Si cela prend si longtemps, insista le secrétaire d’État, c’est parce que « pendant trente ans, rien n’a été fait » dans ce domaine. Ce qui est une position anhistorique, faisant abstraction des tonnes de papiers qui ont été produites au ministère, grosso modo depuis Robert Krieps, ministre socialiste de la Culture de 1984 à 1989. Mais même avant Krieps et sa décentralisation culturelle, le ministère « des affaires culturelles » avait publié un relevé de La vie culturelle au Luxembourg (Service information et presse, 1977). En 1998, Erna Hennicot-Schoepges (CSV) avait fait réaliser un Livre blanc de l’infrastructure culturelle au Luxembourg et les deux années culturelles, de 1995 et 2007, ont à chaque fois été suivies de gros rapports d’experts sur les forces et les faiblesses du secteur culturel au grand-duché. Les projets de loi sur les institutions culturelles (2004), sur les différentes nouvelles infrastructures culturelles (Mudam, Rockhal, Philharmonie…), voire sur le statut de l’artiste (1999, 2014) ont tous été accompagnés de longs argumentaires sur la nécessité de ces lois, dans les exposés des motifs et lors des débats au parlement. Ce n’est donc pas comme « rien » n’avait été fait. Mais soit le ministère de la Culture n’a pas de mémoire, soit ses responsables politiques ignorent volontiers cette histoire. Durant cette première année de travail, Jo Kox fut donc moins un « agitateur » qu’un bénédictin, muni d’un endoscope : s’il a compilé ces gros tas de documents et consulté tout le monde, c’était aussi pour faire un état des lieux.

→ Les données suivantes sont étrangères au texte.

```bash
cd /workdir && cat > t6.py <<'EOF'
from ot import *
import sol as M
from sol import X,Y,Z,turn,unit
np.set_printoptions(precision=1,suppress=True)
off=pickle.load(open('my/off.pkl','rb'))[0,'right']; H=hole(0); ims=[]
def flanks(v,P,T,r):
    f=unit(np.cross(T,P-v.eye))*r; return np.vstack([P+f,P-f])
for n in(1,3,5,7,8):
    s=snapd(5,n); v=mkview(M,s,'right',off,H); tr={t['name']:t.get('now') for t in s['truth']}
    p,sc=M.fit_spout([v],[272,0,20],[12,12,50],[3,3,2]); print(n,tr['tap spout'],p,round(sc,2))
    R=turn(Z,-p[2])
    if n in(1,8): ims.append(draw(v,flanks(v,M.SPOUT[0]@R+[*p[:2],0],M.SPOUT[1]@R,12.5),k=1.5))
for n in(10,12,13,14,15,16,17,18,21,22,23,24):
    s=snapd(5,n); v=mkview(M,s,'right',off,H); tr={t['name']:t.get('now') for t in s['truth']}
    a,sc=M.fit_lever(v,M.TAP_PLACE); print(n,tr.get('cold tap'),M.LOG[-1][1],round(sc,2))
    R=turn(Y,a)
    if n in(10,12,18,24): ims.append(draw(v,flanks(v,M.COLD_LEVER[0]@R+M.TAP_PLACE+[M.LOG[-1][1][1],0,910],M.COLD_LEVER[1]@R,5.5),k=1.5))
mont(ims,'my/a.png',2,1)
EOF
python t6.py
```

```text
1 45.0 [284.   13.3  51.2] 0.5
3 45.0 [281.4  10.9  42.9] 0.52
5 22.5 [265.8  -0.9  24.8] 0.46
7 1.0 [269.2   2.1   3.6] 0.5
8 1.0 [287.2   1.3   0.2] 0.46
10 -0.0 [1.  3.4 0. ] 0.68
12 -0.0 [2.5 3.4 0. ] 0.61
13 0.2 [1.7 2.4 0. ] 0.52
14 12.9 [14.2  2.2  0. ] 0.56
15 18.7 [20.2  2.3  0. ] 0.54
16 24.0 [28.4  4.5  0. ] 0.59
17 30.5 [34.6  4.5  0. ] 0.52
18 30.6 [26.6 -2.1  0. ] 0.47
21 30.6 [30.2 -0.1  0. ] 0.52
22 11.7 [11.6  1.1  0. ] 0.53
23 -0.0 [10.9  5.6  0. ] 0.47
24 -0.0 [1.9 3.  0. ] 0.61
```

Le ministre Xavier Bettel (DP) et son secrétaire d’État risquent de se voir reprocher demain, lors de la réunion à Mersch, que le processus, pour participatif qu’il se veuille, n’est que de la poudre aux yeux du secteur culturel. Car rien de concret n’est encore sorti des centaines d’heures de préparations, discussions, concertations et débats réunissant des douzaines de professionnels pendant des heures et des jours entiers. Même le plus ignorant dans la dernière rangée d’une des salles où se tinrent ces débats aura compris qu’une des premières revendications, tous secteurs confondus, était la mise en place, par le ministère de la Culture, d’une sorte de « bureau export » pour toutes les disciplines. Pourquoi Bettel et Arendt n’ont-ils pas décidé la création de cet organe, comme il est de leur pouvoir ? En 2009 a ainsi été créé Music:LX œuvrant à l’export de la musique luxembourgeois, sur la simple volonté du responsable du ministère de l’époque, Bob Krieps (LSAP), dont la musique était le dada. Il avait fait venir, à grands frais, Patrice Hourbette pour la diriger. L’asbl, qui est toujours présidée par Krieps lui-même, bénéficie de 550 000 euros de subventions annuelles de la part de l’État et occupe cinq personnes. Les responsables politiques auraient pu développer cette structure ou la copier, mettre un ou deux millions d’euros pour commencer et beaucoup de choses auraient déjà été concrètement améliorées pour les artistes. Jo Kox a d’ailleurs fait des recherches sur de telles structures de soutien à l’étranger, Pro Helvetia ou l’Institut français. Il suffirait de faire maintenant, de dépasser l’effet d’annonce. La même chose vaut pour l’hypothétique Galerie d’art luxembourgeois, qui est l’arlésienne de la mandature Bettel, ou une augmentation du budget consacré à la Culture au-delà des 0,88 pour cent actuels du budget général. Just do it !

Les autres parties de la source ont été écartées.